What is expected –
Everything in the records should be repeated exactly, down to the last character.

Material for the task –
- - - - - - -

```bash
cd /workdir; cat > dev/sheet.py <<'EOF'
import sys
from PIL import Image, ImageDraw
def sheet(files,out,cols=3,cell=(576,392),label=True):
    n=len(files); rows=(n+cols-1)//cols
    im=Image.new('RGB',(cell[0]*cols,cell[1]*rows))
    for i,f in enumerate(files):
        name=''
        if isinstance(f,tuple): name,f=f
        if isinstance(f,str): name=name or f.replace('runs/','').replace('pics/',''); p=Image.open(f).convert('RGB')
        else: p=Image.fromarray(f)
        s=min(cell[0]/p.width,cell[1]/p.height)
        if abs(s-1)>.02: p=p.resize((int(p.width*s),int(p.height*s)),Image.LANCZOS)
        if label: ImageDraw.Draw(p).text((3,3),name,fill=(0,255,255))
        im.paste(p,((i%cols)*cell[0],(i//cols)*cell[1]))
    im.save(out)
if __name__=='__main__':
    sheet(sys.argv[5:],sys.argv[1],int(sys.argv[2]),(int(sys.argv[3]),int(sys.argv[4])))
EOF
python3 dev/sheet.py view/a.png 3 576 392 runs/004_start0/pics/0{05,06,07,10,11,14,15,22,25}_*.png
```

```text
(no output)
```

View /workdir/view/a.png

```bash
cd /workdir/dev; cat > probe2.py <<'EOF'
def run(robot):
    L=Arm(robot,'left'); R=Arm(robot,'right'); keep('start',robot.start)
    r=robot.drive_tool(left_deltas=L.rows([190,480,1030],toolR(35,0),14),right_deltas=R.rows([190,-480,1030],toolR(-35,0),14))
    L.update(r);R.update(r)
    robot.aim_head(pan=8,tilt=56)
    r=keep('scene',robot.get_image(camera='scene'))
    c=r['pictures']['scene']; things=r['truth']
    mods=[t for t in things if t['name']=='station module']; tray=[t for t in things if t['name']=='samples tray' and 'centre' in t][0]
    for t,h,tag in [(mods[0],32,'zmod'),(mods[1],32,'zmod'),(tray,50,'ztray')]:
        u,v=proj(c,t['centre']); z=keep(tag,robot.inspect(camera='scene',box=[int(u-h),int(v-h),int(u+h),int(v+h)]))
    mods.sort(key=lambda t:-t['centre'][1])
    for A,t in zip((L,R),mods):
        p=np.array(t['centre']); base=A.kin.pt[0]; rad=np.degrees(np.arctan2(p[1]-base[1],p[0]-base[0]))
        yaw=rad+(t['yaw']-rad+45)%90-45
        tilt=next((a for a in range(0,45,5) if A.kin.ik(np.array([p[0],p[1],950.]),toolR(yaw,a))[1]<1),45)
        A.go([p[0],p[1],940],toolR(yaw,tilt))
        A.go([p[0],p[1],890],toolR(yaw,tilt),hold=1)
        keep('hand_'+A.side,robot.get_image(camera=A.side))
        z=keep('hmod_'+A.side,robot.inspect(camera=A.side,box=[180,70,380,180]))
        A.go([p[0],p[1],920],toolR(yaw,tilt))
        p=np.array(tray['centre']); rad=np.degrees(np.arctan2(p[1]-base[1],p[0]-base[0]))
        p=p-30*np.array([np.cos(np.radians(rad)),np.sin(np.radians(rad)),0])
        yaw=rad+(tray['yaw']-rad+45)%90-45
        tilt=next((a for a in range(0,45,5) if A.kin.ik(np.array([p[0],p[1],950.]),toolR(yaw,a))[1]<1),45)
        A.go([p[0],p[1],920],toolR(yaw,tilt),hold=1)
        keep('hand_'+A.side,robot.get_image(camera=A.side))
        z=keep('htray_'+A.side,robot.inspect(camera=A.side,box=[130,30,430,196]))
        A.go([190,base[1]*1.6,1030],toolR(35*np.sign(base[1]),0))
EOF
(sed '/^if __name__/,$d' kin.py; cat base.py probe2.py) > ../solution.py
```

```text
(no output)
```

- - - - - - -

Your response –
```bash
cd /workdir; cat > dev/sheet.py <<'EOF'
import sys
from PIL import Image, ImageDraw
def sheet(files,out,cols=3,cell=(576,392),label=True):
    n=len(files); rows=(n+cols-1)//cols
    im=Image.new('RGB',(cell[0]*cols,cell[1]*rows))
    for i,f in enumerate(files):
        name=''
        if isinstance(f,tuple): name,f=f
        if isinstance(f,str): name=name or f.replace('runs/','').replace('pics/',''); p=Image.open(f).convert('RGB')
        else: p=Image.fromarray(f)
        s=min(cell[0]/p.width,cell[1]/p.height)
        if abs(s-1)>.02: p=p.resize((int(p.width*s),int(p.height*s)),Image.LANCZOS)
        if label: ImageDraw.Draw(p).text((3,3),name,fill=(0,255,255))
        im.paste(p,((i%cols)*cell[0],(i//cols)*cell[1]))
    im.save(out)
if __name__=='__main__':
    sheet(sys.argv[5:],sys.argv[1],int(sys.argv[2]),(int(sys.argv[3]),int(sys.argv[4])))
EOF
python3 dev/sheet.py view/a.png 3 576 392 runs/004_start0/pics/0{05,06,07,10,11,14,15,22,25}_*.png
```

```text
(no output)
```

View /workdir/view/a.png

```bash
cd /workdir/dev; cat > probe2.py <<'EOF'
def run(robot):
    L=Arm(robot,'left'); R=Arm(robot,'right'); keep('start',robot.start)
    r=robot.drive_tool(left_deltas=L.rows([190,480,1030],toolR(35,0),14),right_deltas=R.rows([190,-480,1030],toolR(-35,0),14))
    L.update(r);R.update(r)
    robot.aim_head(pan=8,tilt=56)
    r=keep('scene',robot.get_image(camera='scene'))
    c=r['pictures']['scene']; things=r['truth']
    mods=[t for t in things if t['name']=='station module']; tray=[t for t in things if t['name']=='samples tray' and 'centre' in t][0]
    for t,h,tag in [(mods[0],32,'zmod'),(mods[1],32,'zmod'),(tray,50,'ztray')]:
        u,v=proj(c,t['centre']); z=keep(tag,robot.inspect(camera='scene',box=[int(u-h),int(v-h),int(u+h),int(v+h)]))
    mods.sort(key=lambda t:-t['centre'][1])
    for A,t in zip((L,R),mods):
        p=np.array(t['centre']); base=A.kin.pt[0]; rad=np.degrees(np.arctan2(p[1]-base[1],p[0]-base[0]))
        yaw=rad+(t['yaw']-rad+45)%90-45
        tilt=next((a for a in range(0,45,5) if A.kin.ik(np.array([p[0],p[1],950.]),toolR(yaw,a))[1]<1),45)
        A.go([p[0],p[1],940],toolR(yaw,tilt))
        A.go([p[0],p[1],890],toolR(yaw,tilt),hold=1)
        keep('hand_'+A.side,robot.get_image(camera=A.side))
        z=keep('hmod_'+A.side,robot.inspect(camera=A.side,box=[180,70,380,180]))
        A.go([p[0],p[1],920],toolR(yaw,tilt))
        p=np.array(tray['centre']); rad=np.degrees(np.arctan2(p[1]-base[1],p[0]-base[0]))
        p=p-30*np.array([np.cos(np.radians(rad)),np.sin(np.radians(rad)),0])
        yaw=rad+(tray['yaw']-rad+45)%90-45
        tilt=next((a for a in range(0,45,5) if A.kin.ik(np.array([p[0],p[1],950.]),toolR(yaw,a))[1]<1),45)
        A.go([p[0],p[1],920],toolR(yaw,tilt),hold=1)
        keep('hand_'+A.side,robot.get_image(camera=A.side))
        z=keep('htray_'+A.side,robot.inspect(camera=A.side,box=[130,30,430,196]))
        A.go([190,base[1]*1.6,1030],toolR(35*np.sign(base[1]),0))
EOF
(sed '/^if __name__/,$d' kin.py; cat base.py probe2.py) > ../solution.py
```

```text
(no output)
```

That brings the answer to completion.